Eli Van Sickel
51:49 min • www.elivs.bandcamp.com • July 15, 2012
Out of the Midwest wastelands of Terre Haute, IN, comes an album of stark and brutally honest folk from Eli Van Sickel. Middle West is the musician’s sixth release over the past four years and it’s easily his strongest yet. Recorded in an apartment with one mic, the album’s lo-fi production becomes almost another instrument to accompany his guitar and vocals. Eli paints a very realistic picture of what it is to live in the Midwest, the struggles, the triumphs and the dreams for something bigger and better.
Opening with the brief instrumental ‘Maybe Someday (I)’, a somber minute and a half of guitar that sets the mood for album. While it’s tone may be stark, there’s a string of hopefulness through it that provides the ideal intro for this record.
‘Queen City’ kicks off the album in earnest, a portrait of Eli’s hometown, which could be Anywhere, Midwest. It’s small and traditional, with its own stories, its own heroes and villains, it ain’t the biggest, it ain’t the prettiest, but Eli still loves it, singing out “Queen City, shine your light on me”. Accompanied by his guitar and clapping, Eli knows that there is beauty and poetry in this no name, nowhere town.
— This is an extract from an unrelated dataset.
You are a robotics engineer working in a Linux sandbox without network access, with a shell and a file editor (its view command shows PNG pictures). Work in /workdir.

And that’s the direction of the first half of the LP, Eli painting a picture of his surroundings, such as the third cut, ‘The Woman in White in the Wheat Field’, where he describes a beautiful barefoot young woman in the wheat field. He can’t decide if she’s real or if she’s just a vision of the beauty he sees in his hometown. His surroundings are further personified through ‘Rainy Road’, a lonely ballad about the rhythm of the rain singing along with his music, becoming another instrument in his life and ‘North Side and Neon’ where he rambles about the social disconnection he feels on Facebook, how his friends have become nothing but digital images, there’s no flesh and blood left. It’s an excellent, old-styled “talking blues” number.
The masterpiece of the first half of the album is the seven-and-a-half minute ‘Prayer/Confession’, a folk blues ramble about his life where he is, his pining for a good home-cooked meal, some real true love and his desire to get away from the dumpy apartment he calls home. As he said “I’m in a fuck it mood tonight and the walls are coming down”. He opens his soul and lets himself speak freely without reservation with his ever-present guitar accompanying him and us through a journey of his mind.
The short instrumental ‘Interlude’ leads into the second half of the album where Eli steps beyond his surroundings and sings of the characters in his hometown he knows and loves.
‘Hippy King’ is one of the most light-hearted numbers on the album, a jumpy blues song about a man described as, well the “hippy king”, a guy who always has the best dope and knows the best new bands. He ain’t too good at hacky sack, but he was good at everything else you need to do to be a good hippy. The King eventually leaves town, heading back to Colorado “where the hippies flock”, but Eli knows a new one will come to take his place.
The next track brings the album back to a starker tone, ‘I Dreamed About You’, a classic about the long-told tale about the girl who got away. It’s a tale as old as time, written about and sang about a thousand times before, but Eli’s voice makes it his own. This ain’t no throw away cut, this stands strong with the rest.
Undoubtedly, the strongest cut of the second half is ‘What I Really Want to Be When I Grow Up’, a track about growing old to see the continuing beauty of life. Eli looks forward to old age, to watch the leaves continue to fall and the seasons continuing to change. He doesn’t dread growing old, to him it’s a chance to keep seeing life and the new things that come with it. His slick-fingers on his guitar show their chops here with a dizzying array of chords and changes throughout the song. His joy for life is expressed no more fully than through this song.
The second half closes just as the first half opens, with an instrumental, this one called ‘Maybe Someday (II)’. It’s two and a half minutes of Eli’s guitar, bringing a fitting, bluesy closer to this great album.
Eli has delivered one of the best albums of American Midwestern music to come out in a long time. It’s beautiful and brutally honest in its depiction of life for those of us living there. He is a true poet with a guitar.